• Forecasting Shareholders’ Equity

    The shareholder’s equity is affected by the net income (retained earnings) and any share transactions such as capital raises, option executions and share repurchases.

    Share Repurchases are driven off management guidance and the market conditions. Share repurchases can be represented on the balance sheet as a separate account in treasury stock or netted into the common shares account. When shares are repurchased, cash goes down and so too does equity in an equal amount for it to balance.

    To forecast share repurchases, you need the following inputs:

    • Numbers of shares repurchased: Look to management footnotes for guidance. If there aren’t any, then forecast based on historical rates.
    • Forecast Share Price: To forecast the share repurchase drivers, use analyst EPS estimates multiplied by the expected earnings multiple. When in a bank, you will have access to institutional research, but this research is not always available for retail investors.If you have access to an online brokerage account, sometimes they will make available their research otherwise you can access some earnings consensus numbers from Yahoo.

    When doing share repurchase forecasting, do not forecast more in buybacks than the managements has forecast as outstanding.

    Options and Warrants Proceeds – look in the management footnotes for an up to date listing of the options and their strike prices. Determine which options can be exercised (they are fully vested) and assume that investors will be rational and only exercise options that are in the money (i.e. the strike price is at or below the share price).

    Example: Cisco SH Equity

    Step 1: Set up the spreadsheet and link the historical figures.

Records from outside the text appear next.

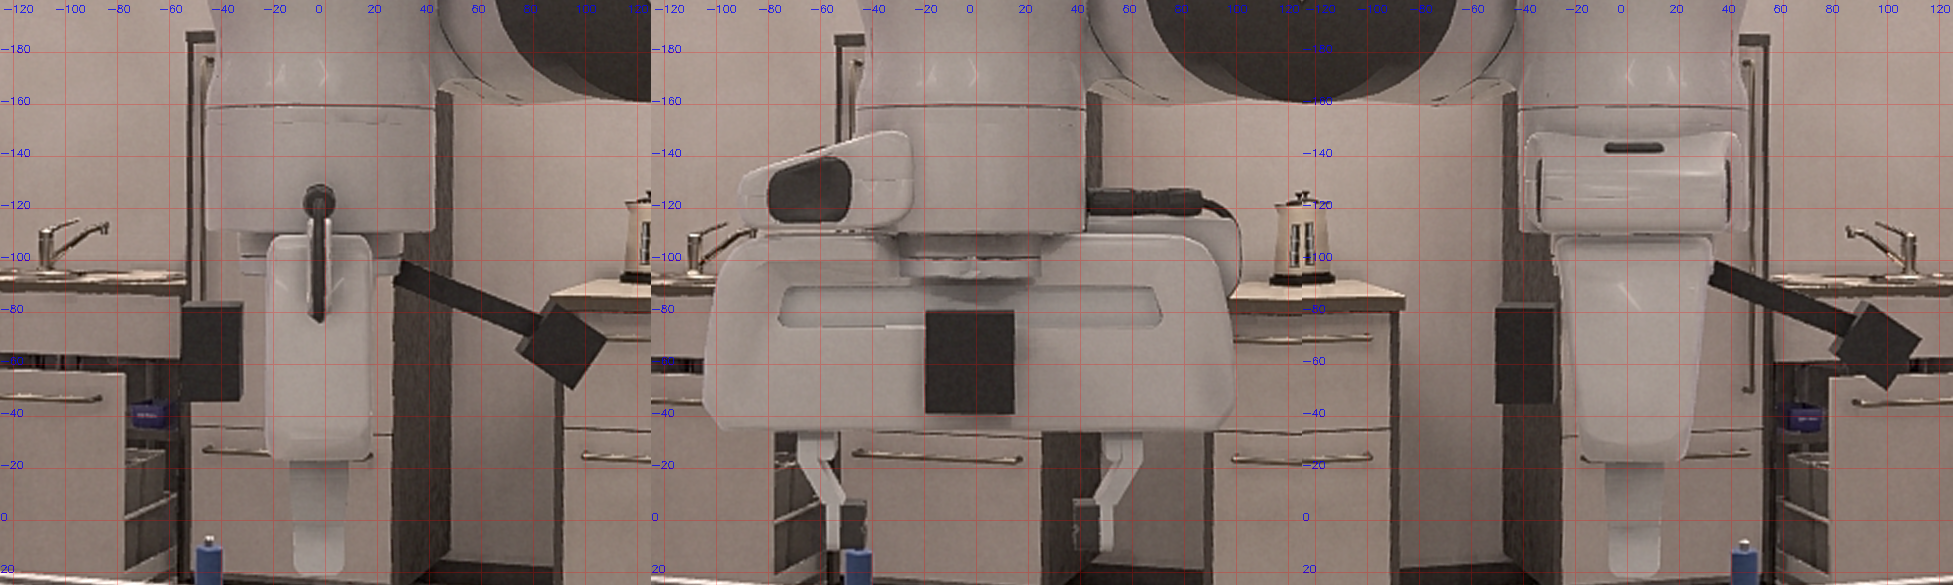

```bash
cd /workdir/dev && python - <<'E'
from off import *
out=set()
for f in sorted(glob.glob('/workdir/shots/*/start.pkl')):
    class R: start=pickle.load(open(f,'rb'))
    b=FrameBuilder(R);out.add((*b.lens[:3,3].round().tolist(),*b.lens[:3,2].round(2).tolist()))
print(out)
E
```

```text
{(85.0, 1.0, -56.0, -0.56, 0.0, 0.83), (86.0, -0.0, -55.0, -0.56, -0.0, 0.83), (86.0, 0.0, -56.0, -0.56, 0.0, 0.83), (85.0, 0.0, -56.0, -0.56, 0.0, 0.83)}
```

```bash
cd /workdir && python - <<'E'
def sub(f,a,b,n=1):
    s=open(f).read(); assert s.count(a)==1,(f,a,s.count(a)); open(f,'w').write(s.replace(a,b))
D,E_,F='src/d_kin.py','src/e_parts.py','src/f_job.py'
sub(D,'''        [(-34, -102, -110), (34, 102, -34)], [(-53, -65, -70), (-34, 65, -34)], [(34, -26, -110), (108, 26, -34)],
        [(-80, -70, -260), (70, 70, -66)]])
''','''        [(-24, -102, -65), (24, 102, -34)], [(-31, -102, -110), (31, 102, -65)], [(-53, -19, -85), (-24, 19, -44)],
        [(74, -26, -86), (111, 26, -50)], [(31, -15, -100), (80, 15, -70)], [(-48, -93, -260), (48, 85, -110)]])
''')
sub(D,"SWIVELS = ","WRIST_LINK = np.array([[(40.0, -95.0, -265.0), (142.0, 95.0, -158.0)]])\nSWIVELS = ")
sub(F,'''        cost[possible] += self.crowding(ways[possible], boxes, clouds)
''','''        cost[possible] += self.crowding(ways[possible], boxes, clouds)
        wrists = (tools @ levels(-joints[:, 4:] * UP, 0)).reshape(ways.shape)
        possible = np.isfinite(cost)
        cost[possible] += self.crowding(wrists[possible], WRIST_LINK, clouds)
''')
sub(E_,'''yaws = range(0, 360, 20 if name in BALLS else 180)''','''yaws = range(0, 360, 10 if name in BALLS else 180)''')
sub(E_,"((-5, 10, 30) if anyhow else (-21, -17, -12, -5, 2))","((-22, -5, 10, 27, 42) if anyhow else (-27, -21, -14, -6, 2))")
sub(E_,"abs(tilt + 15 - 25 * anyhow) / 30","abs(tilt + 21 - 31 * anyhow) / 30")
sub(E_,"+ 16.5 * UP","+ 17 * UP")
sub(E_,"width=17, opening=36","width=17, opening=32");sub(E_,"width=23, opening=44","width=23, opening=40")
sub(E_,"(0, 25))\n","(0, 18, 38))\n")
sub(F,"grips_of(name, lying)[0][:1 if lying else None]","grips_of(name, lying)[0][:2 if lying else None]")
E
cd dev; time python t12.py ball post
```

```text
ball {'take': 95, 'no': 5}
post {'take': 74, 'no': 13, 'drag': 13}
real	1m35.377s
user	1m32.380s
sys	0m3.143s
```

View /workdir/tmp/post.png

    Step 2: The ending common stock takes into account all stocks that are issued or repurchased throughout the year. Copy the information from page 42 of the 2010 annual report into the spreadsheet. Be sure to set up the formulas so that you do not need to enter figures in twice.

    Step 3: Common shares in Cisco are issued through option grants, employee purchase plans and restricted stock awards. The aggregate total of the stocks issued can be found on page 42 of the annual report.

    Page 67 outlines the stocks that were granted under the employee purchase program.

    Page 68 of the AR outlines the options that were exercised and their average exercise price. Use the average weighted option strike price and multiply it by the number of options exercised to get the proceeds from options.

    Page 69 outlines the restricted stock units that were vested.

    Step 4: The sum of these amounts will not match up with the aggregates found due to rounding errors so we are going to add an “Other” line to reconcile the differences.

    Step 5:  The issuance of common stock comes from options, warrants, capital raises and employee purchases. We have already accounted for the options and there were no capital raises, so the remainder must be from stocks granted under the ESOP.

    Step 7:  The number of shares repurchased can either be read from the table on page 66 (be sure to add Other Repurchases of Common Stock) or the summary table on page 42. We are not going to reconcile the differences in average share price and shares of stock repurchased, so link the $ value of shares repurchased from the cash flow statement.

    Step 7:   Stock repurchases can be used to reduce the value of common shares or expensed against retained earnings. Cisco has elected to allocate a portion to each so calculate the percentages. The amounts allocated to common stock and retained earnings are found on page 42.

    Step 8: The share based compensation expenses are listed on page 70 of the AR2010. Copy them to the sheet.

    Step 9: Link the drivers from the income statement and calculate share-based compensation as a % of the drivers.

    Step 10:  Add the calculations for retained earnings. The 433 starting figure is taken from page 42 of AR2010.

    Step 11: Forecast the common stock that will be issued. In absence of other information, straight-line the figures. 2010 appears to be an outlier for the restricted stock awards so we will use the previous years’ historical numbers.

    Step 12: To calculate the proceeds from the stock options, we will estimate an average strike price of $20 and a weighted average price of $18 under the ESOP. Calculate the total proceeds and link it to the common stock calculation table.

    Step 13: The amount spent each year for repurchases is the share price x number of shares. We’ll use Yahoo Finance’s information to forecast this (unless of course, you have access to CapitalIQ or Bloomberg). Earnings per share are provided for the next two fiscal years. To calculate 2013, increase the 2012 estimate by the five year growth estimate.

    Step 14: Use the price earnings ratio specified by Yahoo to come up with a projected share price.

    Step 15: Projecting the speed of share purchases requires you to make some assumptions. We will assume that Cisco’s repurchase pattern will be similar to previous years. This allows us to put 331 shares in 2011.

    From the AR, we can see that the remaining amount authorized under the share repurchase program is $7.0 billion (pg 66). That leaves us with approximately $921 mm in 2012, or 45 mm shares.

    Step 16: The share repurchases are allocated to common stock and retained earnings. Estimate the allocations and link it to the common share table.

    Step 17: Straight-line the share-based compensation % and calculate the total share-based compensation expenses.

    Step 18: Link the total share based-compensation expenses to the common stock calculations table.

    Step 19: Link the common stock and retained earnings to the summary table at the top of the page. Straight-line the other accounts.

    Step 20:  Link the accounts to the balance sheet.

    Step 21: Link the accounts to the statement of cash flows.